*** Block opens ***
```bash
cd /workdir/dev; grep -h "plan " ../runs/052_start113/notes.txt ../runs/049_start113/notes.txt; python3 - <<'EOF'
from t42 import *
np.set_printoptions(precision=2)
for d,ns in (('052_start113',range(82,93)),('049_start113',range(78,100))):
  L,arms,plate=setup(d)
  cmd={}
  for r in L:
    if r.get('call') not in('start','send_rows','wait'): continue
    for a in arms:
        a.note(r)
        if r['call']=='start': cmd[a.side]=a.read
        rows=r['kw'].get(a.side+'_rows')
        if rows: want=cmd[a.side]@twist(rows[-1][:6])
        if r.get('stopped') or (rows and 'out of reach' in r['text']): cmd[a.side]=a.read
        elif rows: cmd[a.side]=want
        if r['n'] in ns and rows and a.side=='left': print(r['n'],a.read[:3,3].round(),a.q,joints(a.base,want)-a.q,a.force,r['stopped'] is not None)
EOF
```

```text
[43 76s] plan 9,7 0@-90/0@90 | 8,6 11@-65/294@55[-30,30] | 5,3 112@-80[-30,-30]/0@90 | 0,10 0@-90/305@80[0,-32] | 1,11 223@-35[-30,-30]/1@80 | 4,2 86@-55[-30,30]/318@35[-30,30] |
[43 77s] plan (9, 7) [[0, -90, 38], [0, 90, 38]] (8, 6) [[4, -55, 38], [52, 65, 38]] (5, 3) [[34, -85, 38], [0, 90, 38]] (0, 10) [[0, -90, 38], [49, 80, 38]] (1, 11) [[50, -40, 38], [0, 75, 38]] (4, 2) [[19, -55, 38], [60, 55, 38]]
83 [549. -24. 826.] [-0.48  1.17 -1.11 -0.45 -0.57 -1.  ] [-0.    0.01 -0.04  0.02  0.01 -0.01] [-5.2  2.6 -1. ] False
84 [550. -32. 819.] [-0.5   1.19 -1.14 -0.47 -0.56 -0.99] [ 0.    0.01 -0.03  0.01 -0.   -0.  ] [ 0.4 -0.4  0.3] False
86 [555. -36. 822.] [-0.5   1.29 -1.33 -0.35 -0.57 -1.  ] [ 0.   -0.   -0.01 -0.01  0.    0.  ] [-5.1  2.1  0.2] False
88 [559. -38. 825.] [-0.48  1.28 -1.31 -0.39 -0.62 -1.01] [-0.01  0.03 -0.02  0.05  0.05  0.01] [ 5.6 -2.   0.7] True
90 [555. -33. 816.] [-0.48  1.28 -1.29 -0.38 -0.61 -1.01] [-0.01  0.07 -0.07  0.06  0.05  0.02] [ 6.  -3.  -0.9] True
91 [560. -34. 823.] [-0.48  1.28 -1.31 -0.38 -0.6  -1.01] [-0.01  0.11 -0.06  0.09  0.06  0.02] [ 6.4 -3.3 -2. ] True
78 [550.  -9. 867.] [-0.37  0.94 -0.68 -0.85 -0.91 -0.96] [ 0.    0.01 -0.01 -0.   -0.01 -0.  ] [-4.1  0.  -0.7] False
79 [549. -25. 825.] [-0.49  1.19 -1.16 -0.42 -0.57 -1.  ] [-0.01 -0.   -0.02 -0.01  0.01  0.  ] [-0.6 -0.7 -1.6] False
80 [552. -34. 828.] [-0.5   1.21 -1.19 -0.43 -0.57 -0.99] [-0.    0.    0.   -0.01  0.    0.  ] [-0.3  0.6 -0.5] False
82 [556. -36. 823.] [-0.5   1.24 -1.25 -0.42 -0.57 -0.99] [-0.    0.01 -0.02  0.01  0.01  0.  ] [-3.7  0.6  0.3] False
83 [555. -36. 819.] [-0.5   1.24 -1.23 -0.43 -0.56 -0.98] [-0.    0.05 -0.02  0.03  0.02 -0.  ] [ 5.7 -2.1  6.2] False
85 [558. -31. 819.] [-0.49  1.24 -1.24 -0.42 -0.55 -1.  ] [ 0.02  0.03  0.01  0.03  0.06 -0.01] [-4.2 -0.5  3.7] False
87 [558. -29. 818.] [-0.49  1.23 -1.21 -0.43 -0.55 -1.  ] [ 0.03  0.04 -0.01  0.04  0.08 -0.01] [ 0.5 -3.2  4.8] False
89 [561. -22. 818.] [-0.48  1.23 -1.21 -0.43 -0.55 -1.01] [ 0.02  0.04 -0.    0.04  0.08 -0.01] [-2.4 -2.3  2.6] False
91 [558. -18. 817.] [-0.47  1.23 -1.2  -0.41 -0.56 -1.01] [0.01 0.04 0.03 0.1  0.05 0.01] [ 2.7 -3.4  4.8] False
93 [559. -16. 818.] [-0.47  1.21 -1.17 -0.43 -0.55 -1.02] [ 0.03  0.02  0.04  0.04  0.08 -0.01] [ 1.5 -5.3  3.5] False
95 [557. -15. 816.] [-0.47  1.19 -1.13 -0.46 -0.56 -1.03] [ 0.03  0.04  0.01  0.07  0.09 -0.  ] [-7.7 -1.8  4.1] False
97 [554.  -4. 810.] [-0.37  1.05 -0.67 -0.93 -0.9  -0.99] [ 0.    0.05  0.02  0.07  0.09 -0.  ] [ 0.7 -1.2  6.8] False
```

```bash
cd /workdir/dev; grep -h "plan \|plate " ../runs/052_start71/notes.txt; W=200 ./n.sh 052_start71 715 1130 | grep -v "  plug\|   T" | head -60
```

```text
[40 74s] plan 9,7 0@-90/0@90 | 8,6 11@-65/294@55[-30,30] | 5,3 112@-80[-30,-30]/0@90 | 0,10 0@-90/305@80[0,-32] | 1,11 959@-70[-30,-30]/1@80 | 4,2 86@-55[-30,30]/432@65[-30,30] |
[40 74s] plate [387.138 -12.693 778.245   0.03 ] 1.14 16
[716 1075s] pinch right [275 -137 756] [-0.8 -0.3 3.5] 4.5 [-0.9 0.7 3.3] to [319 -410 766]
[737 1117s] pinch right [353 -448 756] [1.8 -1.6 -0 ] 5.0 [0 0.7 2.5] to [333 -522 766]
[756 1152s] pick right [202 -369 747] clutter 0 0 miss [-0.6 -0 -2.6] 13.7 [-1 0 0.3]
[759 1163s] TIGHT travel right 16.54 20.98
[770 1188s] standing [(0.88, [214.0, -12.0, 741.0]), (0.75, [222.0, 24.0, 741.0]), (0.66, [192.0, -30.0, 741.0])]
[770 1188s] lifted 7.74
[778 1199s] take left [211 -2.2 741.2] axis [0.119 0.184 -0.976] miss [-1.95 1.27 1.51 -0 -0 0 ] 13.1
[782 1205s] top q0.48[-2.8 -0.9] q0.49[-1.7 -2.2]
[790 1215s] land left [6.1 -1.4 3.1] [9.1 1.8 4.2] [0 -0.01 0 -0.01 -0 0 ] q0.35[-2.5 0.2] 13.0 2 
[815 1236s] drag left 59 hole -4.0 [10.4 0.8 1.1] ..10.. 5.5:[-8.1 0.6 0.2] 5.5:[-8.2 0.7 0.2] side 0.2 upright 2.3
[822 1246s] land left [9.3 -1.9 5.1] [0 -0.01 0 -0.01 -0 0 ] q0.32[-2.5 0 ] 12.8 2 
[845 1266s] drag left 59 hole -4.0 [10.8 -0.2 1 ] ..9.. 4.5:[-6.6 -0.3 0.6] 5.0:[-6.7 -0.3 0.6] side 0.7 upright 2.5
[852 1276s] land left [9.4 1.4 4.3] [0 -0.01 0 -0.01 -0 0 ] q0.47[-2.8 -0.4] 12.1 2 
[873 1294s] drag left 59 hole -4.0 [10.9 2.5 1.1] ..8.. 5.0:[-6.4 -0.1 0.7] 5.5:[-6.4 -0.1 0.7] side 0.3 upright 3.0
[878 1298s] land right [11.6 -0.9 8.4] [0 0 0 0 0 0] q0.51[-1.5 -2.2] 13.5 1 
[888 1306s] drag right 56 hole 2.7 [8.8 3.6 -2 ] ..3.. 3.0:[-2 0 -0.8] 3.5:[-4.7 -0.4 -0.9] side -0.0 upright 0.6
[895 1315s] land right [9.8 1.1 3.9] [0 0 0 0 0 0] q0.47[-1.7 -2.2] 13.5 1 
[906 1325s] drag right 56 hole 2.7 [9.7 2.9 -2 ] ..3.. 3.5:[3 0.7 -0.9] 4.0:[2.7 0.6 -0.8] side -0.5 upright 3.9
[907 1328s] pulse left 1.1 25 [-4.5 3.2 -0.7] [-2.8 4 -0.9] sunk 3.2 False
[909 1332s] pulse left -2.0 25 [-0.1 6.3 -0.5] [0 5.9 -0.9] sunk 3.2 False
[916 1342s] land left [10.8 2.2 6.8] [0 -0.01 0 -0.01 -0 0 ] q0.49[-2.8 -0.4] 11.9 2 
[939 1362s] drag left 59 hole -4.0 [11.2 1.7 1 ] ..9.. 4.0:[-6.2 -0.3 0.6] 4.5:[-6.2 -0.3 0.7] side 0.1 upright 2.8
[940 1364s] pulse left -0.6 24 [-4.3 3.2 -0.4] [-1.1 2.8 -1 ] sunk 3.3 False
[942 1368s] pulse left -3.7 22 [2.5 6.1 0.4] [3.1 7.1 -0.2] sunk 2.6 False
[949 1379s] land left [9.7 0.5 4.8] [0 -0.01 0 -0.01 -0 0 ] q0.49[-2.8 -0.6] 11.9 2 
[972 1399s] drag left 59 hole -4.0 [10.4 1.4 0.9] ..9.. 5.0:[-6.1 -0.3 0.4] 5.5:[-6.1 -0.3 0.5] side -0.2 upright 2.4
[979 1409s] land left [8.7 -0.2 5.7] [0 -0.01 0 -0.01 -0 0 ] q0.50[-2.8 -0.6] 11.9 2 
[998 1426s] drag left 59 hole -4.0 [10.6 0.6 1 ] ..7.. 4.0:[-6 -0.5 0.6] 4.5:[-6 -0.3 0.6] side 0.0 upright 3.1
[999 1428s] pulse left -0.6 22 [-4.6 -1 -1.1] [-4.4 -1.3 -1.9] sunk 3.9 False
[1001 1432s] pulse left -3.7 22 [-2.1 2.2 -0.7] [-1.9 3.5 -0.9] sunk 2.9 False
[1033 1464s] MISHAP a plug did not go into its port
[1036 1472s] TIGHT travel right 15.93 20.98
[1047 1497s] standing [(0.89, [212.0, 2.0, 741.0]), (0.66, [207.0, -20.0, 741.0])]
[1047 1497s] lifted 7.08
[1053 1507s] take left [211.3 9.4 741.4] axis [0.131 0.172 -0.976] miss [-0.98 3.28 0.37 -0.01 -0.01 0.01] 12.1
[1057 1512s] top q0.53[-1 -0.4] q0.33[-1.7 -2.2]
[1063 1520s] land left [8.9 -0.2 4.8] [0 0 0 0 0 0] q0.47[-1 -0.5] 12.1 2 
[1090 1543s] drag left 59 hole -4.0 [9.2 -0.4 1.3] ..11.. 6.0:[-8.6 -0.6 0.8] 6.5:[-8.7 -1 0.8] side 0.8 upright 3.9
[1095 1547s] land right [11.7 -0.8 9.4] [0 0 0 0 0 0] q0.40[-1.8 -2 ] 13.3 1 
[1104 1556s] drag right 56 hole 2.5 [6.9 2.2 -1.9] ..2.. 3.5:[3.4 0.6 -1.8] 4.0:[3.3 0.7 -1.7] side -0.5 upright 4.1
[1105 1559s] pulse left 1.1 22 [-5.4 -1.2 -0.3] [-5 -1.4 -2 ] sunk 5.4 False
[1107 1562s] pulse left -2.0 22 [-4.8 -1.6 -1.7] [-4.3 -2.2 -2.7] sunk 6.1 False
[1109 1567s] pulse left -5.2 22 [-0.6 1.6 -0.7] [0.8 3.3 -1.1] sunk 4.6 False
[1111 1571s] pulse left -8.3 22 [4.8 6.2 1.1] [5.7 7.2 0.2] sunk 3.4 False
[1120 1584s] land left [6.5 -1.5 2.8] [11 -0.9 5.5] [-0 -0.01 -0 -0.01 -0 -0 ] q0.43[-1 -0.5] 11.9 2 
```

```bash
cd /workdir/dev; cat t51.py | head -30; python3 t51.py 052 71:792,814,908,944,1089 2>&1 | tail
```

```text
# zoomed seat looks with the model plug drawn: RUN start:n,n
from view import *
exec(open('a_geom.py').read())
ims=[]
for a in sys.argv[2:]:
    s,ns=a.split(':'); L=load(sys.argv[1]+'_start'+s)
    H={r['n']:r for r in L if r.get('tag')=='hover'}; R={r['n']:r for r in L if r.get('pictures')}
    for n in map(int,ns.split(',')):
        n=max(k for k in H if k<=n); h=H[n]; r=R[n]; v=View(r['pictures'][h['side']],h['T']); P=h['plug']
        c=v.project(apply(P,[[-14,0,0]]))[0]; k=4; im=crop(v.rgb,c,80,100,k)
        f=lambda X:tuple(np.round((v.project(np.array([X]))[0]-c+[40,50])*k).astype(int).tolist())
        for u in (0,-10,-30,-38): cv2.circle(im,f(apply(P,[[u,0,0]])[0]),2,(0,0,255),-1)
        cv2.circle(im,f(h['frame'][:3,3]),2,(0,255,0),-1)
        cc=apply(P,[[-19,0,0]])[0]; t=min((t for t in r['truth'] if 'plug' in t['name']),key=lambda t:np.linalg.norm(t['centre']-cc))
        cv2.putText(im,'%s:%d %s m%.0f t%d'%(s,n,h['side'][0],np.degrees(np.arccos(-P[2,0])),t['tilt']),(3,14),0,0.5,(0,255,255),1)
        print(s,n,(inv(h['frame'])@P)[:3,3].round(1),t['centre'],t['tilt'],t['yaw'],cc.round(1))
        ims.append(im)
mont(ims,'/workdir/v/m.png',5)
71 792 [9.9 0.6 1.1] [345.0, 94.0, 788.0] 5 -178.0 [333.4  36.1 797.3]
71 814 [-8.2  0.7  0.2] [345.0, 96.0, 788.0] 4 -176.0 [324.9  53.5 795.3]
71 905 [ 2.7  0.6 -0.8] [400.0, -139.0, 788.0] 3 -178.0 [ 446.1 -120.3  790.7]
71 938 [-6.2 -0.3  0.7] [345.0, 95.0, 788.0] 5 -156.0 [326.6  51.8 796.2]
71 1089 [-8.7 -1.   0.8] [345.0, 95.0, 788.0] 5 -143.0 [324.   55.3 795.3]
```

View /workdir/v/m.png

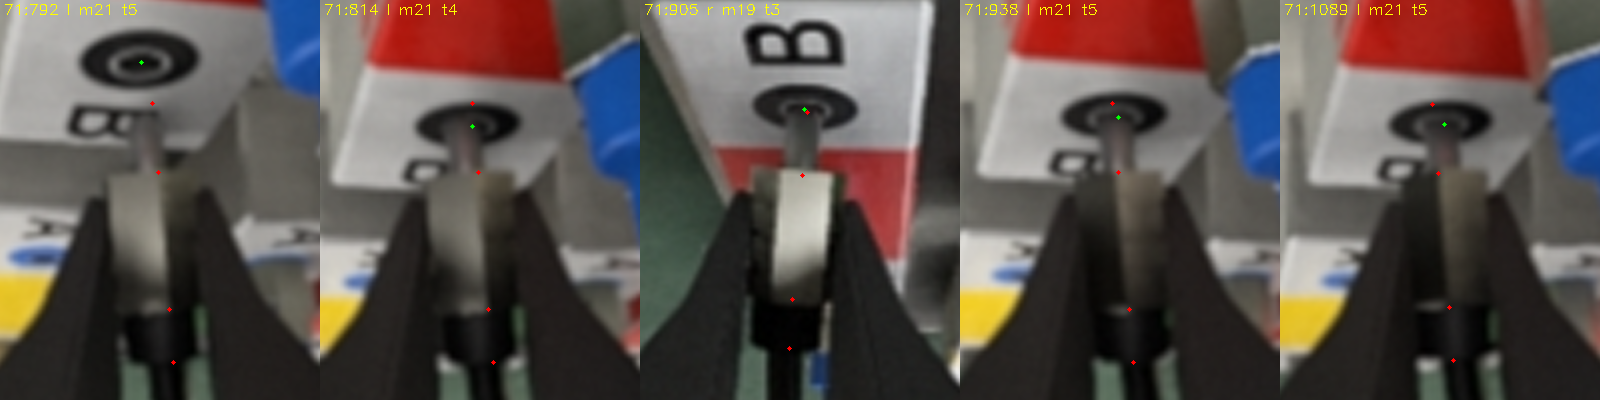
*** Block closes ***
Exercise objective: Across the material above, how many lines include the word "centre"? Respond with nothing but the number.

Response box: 2